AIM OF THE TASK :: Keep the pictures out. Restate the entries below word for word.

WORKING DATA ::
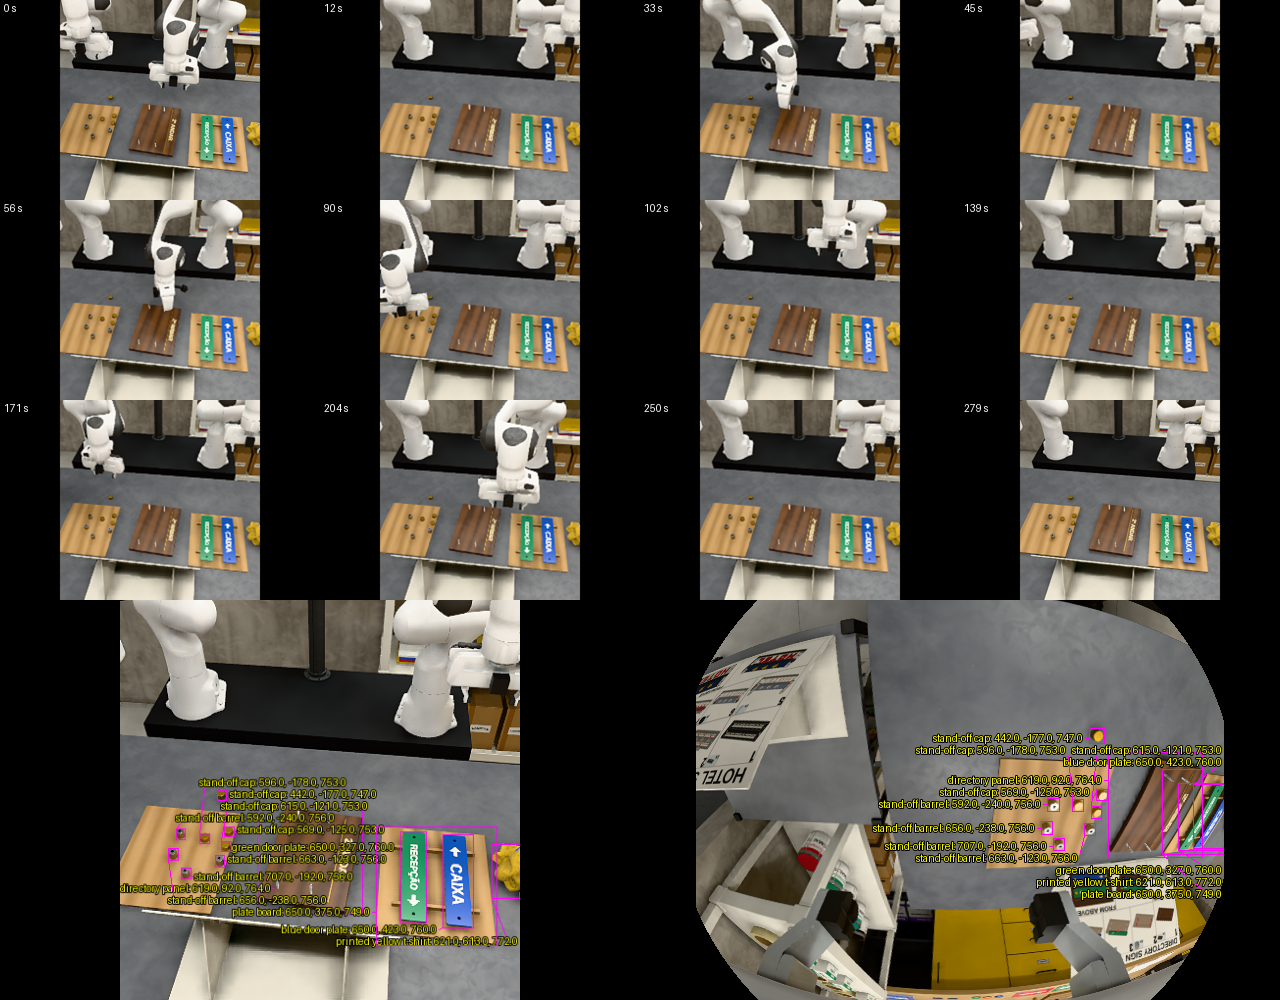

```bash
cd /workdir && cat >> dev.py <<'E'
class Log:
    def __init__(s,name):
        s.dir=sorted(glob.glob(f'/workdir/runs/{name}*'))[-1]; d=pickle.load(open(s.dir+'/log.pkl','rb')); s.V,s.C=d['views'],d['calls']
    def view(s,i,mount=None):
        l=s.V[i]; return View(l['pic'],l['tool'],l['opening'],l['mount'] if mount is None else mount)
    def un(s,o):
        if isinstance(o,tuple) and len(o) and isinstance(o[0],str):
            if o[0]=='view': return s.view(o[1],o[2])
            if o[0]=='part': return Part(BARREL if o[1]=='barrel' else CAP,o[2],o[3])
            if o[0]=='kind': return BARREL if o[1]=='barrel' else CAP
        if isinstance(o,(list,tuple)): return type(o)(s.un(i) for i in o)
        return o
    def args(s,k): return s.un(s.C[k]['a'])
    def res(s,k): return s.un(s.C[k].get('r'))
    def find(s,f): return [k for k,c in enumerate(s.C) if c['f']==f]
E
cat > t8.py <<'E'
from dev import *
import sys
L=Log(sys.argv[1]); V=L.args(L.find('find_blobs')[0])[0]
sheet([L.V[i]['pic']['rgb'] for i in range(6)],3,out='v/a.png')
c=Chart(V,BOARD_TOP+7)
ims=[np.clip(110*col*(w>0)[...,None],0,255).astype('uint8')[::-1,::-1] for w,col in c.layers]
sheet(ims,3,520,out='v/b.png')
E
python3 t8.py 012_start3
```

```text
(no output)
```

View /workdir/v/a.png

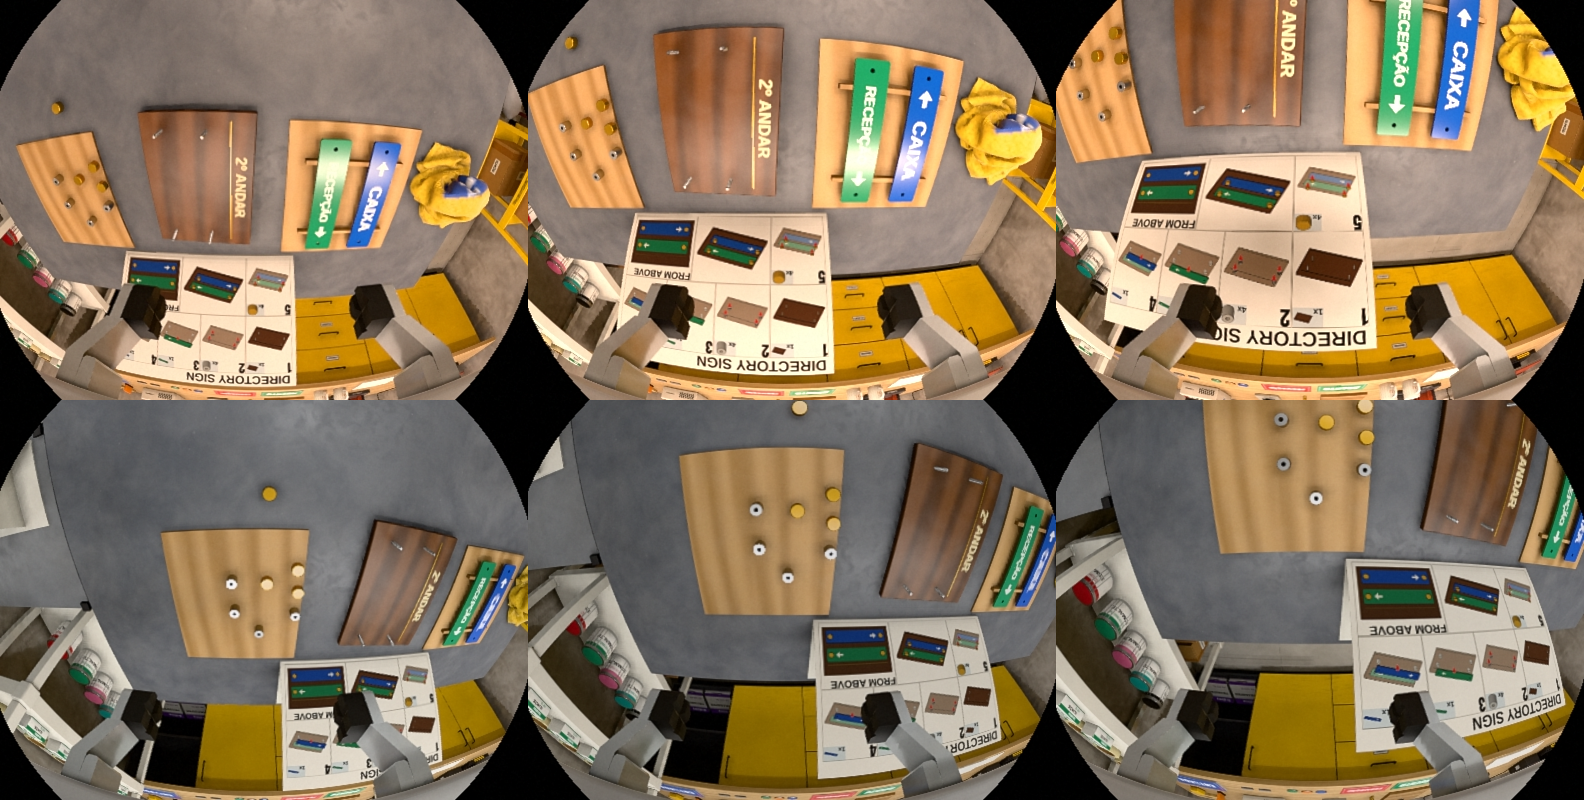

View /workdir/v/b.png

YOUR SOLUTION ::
```bash
cd /workdir && cat >> dev.py <<'E'
class Log:
    def __init__(s,name):
        s.dir=sorted(glob.glob(f'/workdir/runs/{name}*'))[-1]; d=pickle.load(open(s.dir+'/log.pkl','rb')); s.V,s.C=d['views'],d['calls']
    def view(s,i,mount=None):
        l=s.V[i]; return View(l['pic'],l['tool'],l['opening'],l['mount'] if mount is None else mount)
    def un(s,o):
        if isinstance(o,tuple) and len(o) and isinstance(o[0],str):
            if o[0]=='view': return s.view(o[1],o[2])
            if o[0]=='part': return Part(BARREL if o[1]=='barrel' else CAP,o[2],o[3])
            if o[0]=='kind': return BARREL if o[1]=='barrel' else CAP
        if isinstance(o,(list,tuple)): return type(o)(s.un(i) for i in o)
        return o
    def args(s,k): return s.un(s.C[k]['a'])
    def res(s,k): return s.un(s.C[k].get('r'))
    def find(s,f): return [k for k,c in enumerate(s.C) if c['f']==f]
E
cat > t8.py <<'E'
from dev import *
import sys
L=Log(sys.argv[1]); V=L.args(L.find('find_blobs')[0])[0]
sheet([L.V[i]['pic']['rgb'] for i in range(6)],3,out='v/a.png')
c=Chart(V,BOARD_TOP+7)
ims=[np.clip(110*col*(w>0)[...,None],0,255).astype('uint8')[::-1,::-1] for w,col in c.layers]
sheet(ims,3,520,out='v/b.png')
E
python3 t8.py 012_start3
```

```text
(no output)
```

View /workdir/v/a.png


View /workdir/v/b.png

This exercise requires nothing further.